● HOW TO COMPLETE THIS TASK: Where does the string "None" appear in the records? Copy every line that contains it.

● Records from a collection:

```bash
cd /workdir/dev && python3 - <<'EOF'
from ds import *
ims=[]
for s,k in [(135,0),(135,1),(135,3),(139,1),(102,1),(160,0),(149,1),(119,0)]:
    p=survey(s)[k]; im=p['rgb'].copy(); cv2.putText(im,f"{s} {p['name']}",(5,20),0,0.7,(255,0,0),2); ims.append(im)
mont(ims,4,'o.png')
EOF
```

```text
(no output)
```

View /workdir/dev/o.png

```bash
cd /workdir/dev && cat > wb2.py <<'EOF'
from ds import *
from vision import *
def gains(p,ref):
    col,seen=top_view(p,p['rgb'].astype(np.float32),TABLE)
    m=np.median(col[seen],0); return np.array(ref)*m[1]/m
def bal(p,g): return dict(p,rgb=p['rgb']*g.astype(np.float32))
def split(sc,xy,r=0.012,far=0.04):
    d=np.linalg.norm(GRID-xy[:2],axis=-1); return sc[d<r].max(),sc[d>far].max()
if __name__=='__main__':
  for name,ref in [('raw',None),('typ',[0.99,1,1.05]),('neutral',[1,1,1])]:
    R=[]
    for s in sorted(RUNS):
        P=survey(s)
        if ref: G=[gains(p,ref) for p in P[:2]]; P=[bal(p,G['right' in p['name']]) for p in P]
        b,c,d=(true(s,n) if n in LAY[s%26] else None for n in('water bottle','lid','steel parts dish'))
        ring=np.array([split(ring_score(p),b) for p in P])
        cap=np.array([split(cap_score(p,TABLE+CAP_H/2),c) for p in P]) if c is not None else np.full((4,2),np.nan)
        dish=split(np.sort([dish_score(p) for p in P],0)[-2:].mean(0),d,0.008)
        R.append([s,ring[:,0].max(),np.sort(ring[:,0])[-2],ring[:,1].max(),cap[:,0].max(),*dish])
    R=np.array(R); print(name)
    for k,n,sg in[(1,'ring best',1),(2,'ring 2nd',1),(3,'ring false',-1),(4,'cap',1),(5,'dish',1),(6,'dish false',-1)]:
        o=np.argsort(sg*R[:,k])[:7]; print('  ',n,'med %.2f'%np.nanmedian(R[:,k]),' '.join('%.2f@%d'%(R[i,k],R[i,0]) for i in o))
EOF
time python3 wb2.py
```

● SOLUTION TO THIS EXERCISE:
  for name,ref in [('raw',None),('typ',[0.99,1,1.05]),('neutral',[1,1,1])]:
        b,c,d=(true(s,n) if n in LAY[s%26] else None for n in('water bottle','lid','steel parts dish'))
        cap=np.array([split(cap_score(p,TABLE+CAP_H/2),c) for p in P]) if c is not None else np.full((4,2),np.nan)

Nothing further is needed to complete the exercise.